Scaling Up Summarization: Leveraging Large Language Models for Long Text Extractive Summarization
- URL: http://arxiv.org/abs/2408.15801v1
- Date: Wed, 28 Aug 2024 13:52:19 GMT
- Title: Scaling Up Summarization: Leveraging Large Language Models for Long Text Extractive Summarization
- Authors: Léo Hemamou, Mehdi Debiane,
- Abstract summary: This paper introduces EYEGLAXS, a framework that leverages Large Language Models (LLMs) for extractive summarization.
EYEGLAXS focuses on extractive summarization to ensure factual and grammatical integrity.
The system sets new performance benchmarks on well-known datasets like PubMed and ArXiv.

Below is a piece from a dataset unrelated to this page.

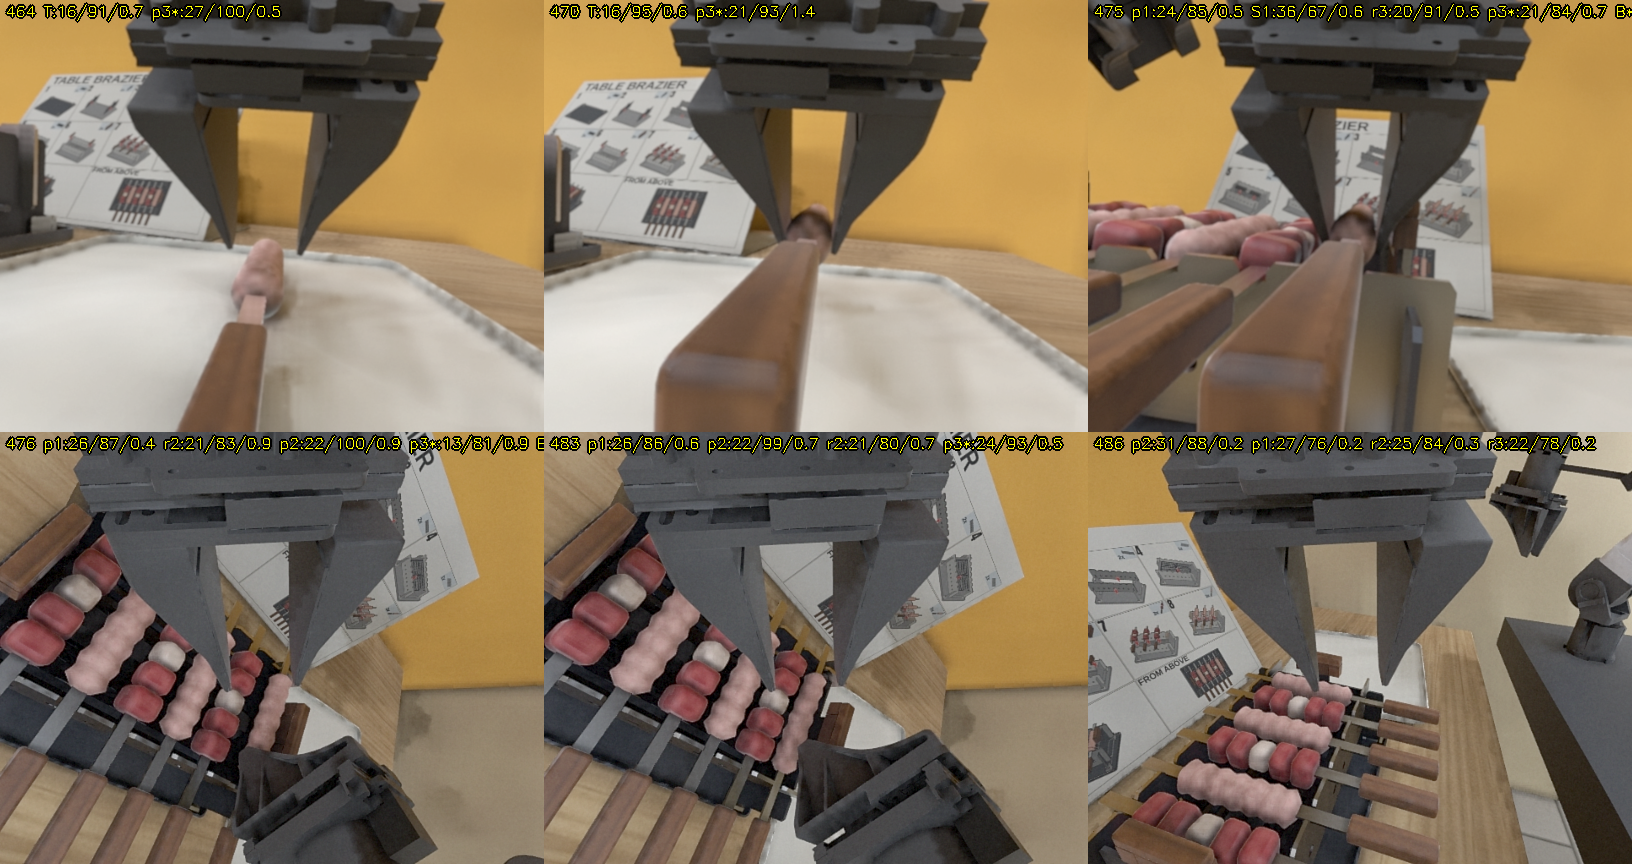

- Score: 0.27624021966289597
- License: http://creativecommons.org/licenses/by/4.0/
- Abstract: In an era where digital text is proliferating at an unprecedented rate, efficient summarization tools are becoming indispensable. While Large Language Models (LLMs) have been successfully applied in various NLP tasks, their role in extractive text summarization remains underexplored. This paper introduces EYEGLAXS (Easy Yet Efficient larGe LAnguage model for eXtractive Summarization), a framework that leverages LLMs, specifically LLAMA2-7B and ChatGLM2-6B, for extractive summarization of lengthy text documents. Instead of abstractive methods, which often suffer from issues like factual inaccuracies and hallucinations, EYEGLAXS focuses on extractive summarization to ensure factual and grammatical integrity. Utilizing state-of-the-art techniques such as Flash Attention and Parameter-Efficient Fine-Tuning (PEFT), EYEGLAXS addresses the computational and resource challenges typically associated with LLMs. The system sets new performance benchmarks on well-known datasets like PubMed and ArXiv. Furthermore, we extend our research through additional analyses that explore the adaptability of LLMs in handling different sequence lengths and their efficiency in training on smaller datasets. These contributions not only set a new standard in the field but also open up promising avenues for future research in extractive text summarization.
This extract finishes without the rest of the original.